New Zinc Finger Model Shows Promise for Gene Therapy
Researchers at the University of Toronto and New York University have developed a novel technology that can engineer proteins to target any stretch of DNA in the human genome, opening a door toward gene therapies for a broader range of health conditions.
The researchers fed data from billions of interactions between zinc finger proteins and DNA into a machine-learning model, which can then generate engineered zinc fingers that bind to any given sequence of DNA.
“Designing zinc fingers to bind specific DNA targets has been an unsolved problem for decades,” said Philip M. Kim, a professor in the Donnelly Centre for Cellular and Biomolecular Research at U of T’s Temerty Faculty of Medicine. “Our work should enable a new generation of in vivo therapeutics, which have proven difficult to develop with CRISPR and other DNA targeting technologies.”
The journal Nature Biotechnology published the findings today.
Zinc fingers are a common class of human proteins that regulate gene expression, a process that transcribes genetic information into RNA molecules and proteins. Scientists have long seen their potential because they naturally bind with DNA, are less likely than CRISPR and related technologies to trigger an immune reaction, and are small enough to work with clinical delivery methods.
But zinc fingers were hard to engineer — for every new DNA target, scientists had to engineer a new protein through a laborious and often unsuccessful workflow. The new system solves this problem with a universal model that offers ease of use comparable to CRISPR, and potentially higher DNA specificity.
“I think this system levels the playing field for zinc fingers and CRISPR,” said Kim, who is also a professor of molecular genetics and computer science at U of T. “CRISPR is very established for fundamental science, but our system has many advantages for applications in living systems, in particular that zinc fingers are human proteins and would be safer as injected drugs.”
The system can also generate many different proteins that do the same thing, offering more options for moving treatments toward the clinic.

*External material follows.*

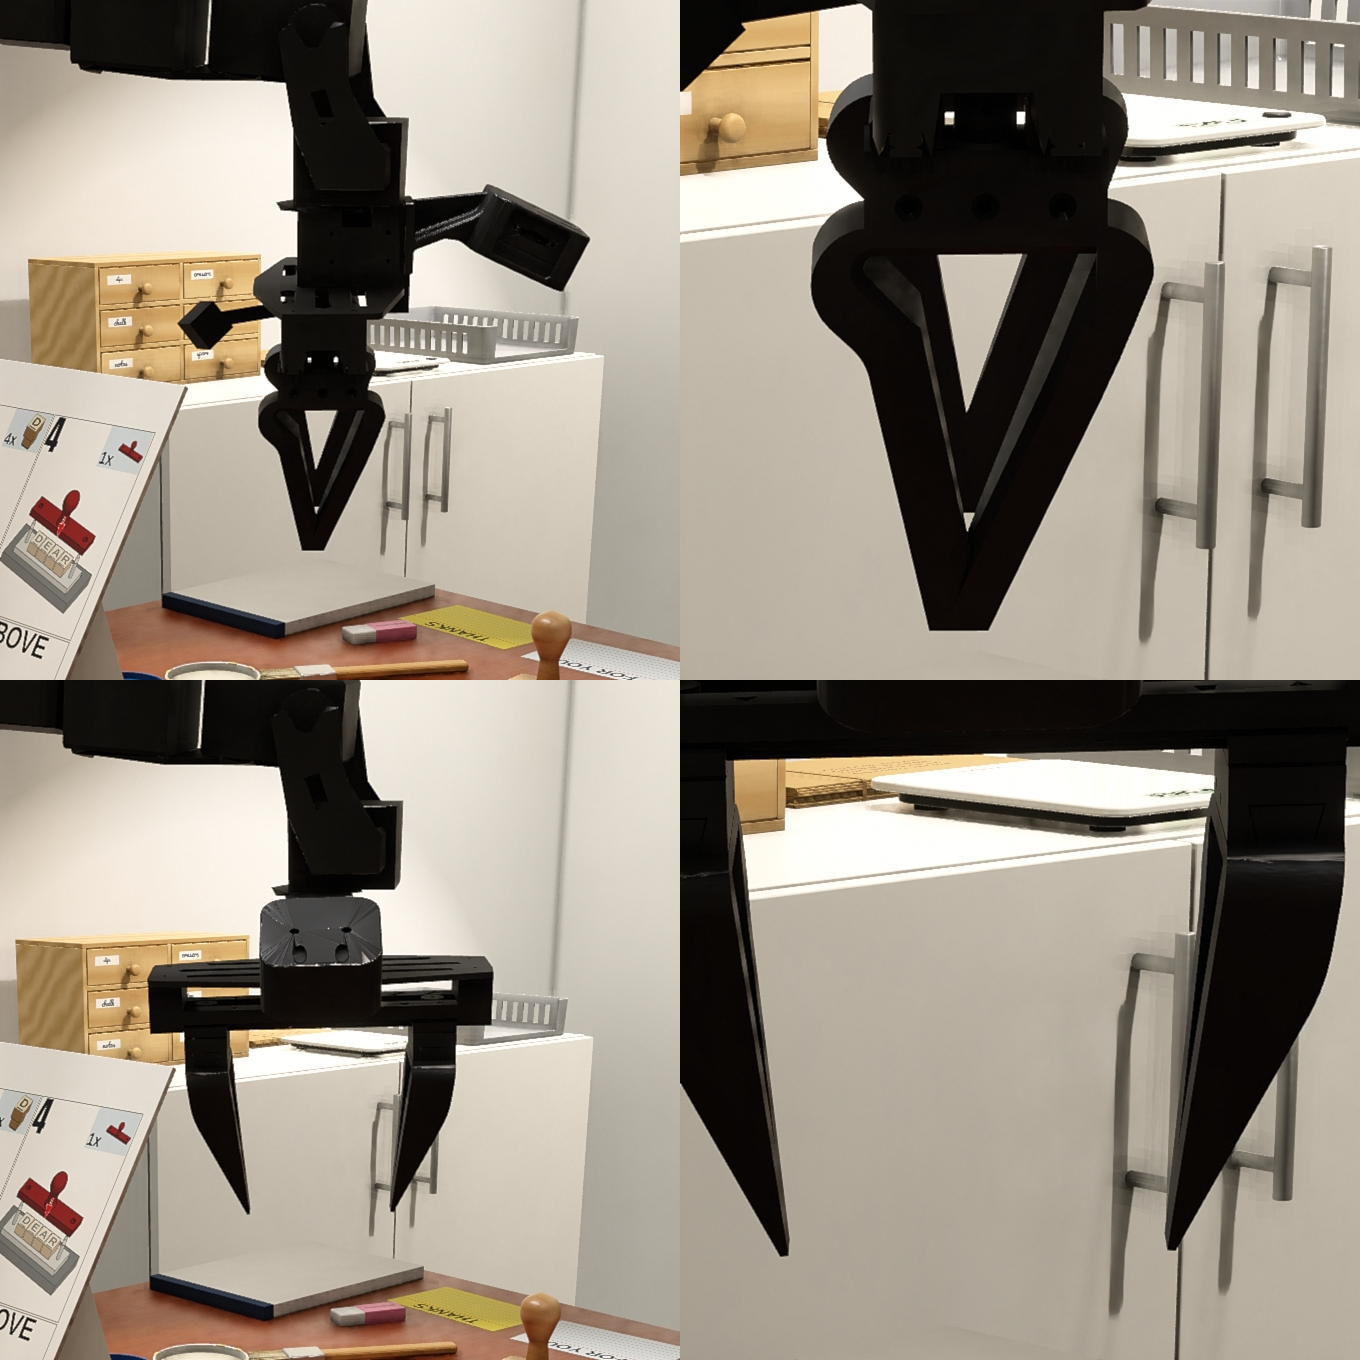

Kim and his lab developed the zinc finger model with a research group at NYU Langone Health led by Marcus Noyes, an assistant professor of biochemistry and molecular pharmacology in the Institute for Systems Genetics at the Grossman School of Medicine.
The Noyes lab has studied zinc fingers for years, and they compiled data on 49 billion interactions among zinc finger proteins and DNA by creating high-throughput screens of several zinc finger libraries. Their approach combined two levels of data: interactions between single zinc fingers and DNA, and between each zinc finger and its neighbouring finger.
These zinc finger pair interactions influence DNA binding and hence gene expression.
The machine-learning model developed by Kim and his group mirrors the data synthesis approach in the Noyes lab. “Our model is hierarchical, so it takes advantage of existing data from their first stage of screening — and a subset of their stage-two data — to develop predictions about which zinc fingers will be compatible with others in certain contexts,” said Osama Abdin, a doctoral student in Kim’s lab and co-first author on the paper.
The model is based in part on technology that also forms the basis of ChatGPT, a software application developed by OpenAI that simulates human conversation. The model generates amino acid sequences for zinc finger proteins using large, highly detailed data sets and techniques similar to natural language processing.
The researchers showed the utility of the zinc finger system, which they dubbed ZFDesign, by reprogramming human transcription factors — zinc finger proteins that regulate the transcription of DNA to RNA. They tweaked the DNA binding targets of several transcription factors and programmed them to either activate or repress multiple genes, working with Professors Tim Hughes and Mikko Taipale in the Donnelly Centre.
Clinical application of reprogrammed transcription factors could target diseases caused by haploinsufficiency — deletion or inactivation of a copied gene, as in some cancers and the connective tissue disorders known as Ehlers-Danlos syndrome — or those linked to toxic genetic repeats, as in neurodegenerative conditions such as ALS, Parkinson’s and Huntington’s disease.
Kim said the system already generates designs for zinc finger proteins with clinical potential, and that both his team in Toronto and the group in New York were surprised by how well it worked. The researchers have started a company, TBG Therapeutics, that aims to develop new therapies using this technology.
The new system also holds promise for gene editing and other applications where CRISPR is useful, although its impact will likely be strongest in the area of reprogramming transcription factors, Kim said.
The next step is to improve specificity in the system. “The current model is designed to optimize the engagement of a given zinc finger protein with its target, but has no built-in awareness of interactions to other targets,” said Kim. “Optimizing for specificity will entail modeling these other interactions.”
The researchers are well on their way to building a model that offers more specificity, Kim said. “There is a lot of excitement around this work in the fields of epigenetics and gene therapy, and I look forward to seeing what we can achieve with this technology.”
The research was supported by grants from the U.S. National Institutes of Health, Canadian Institutes of Health Research, Compute Canada Resource Allocation, Frederick Banting and Charles Best Canada Graduate Scholarship, and the Ontario Graduate Scholarship.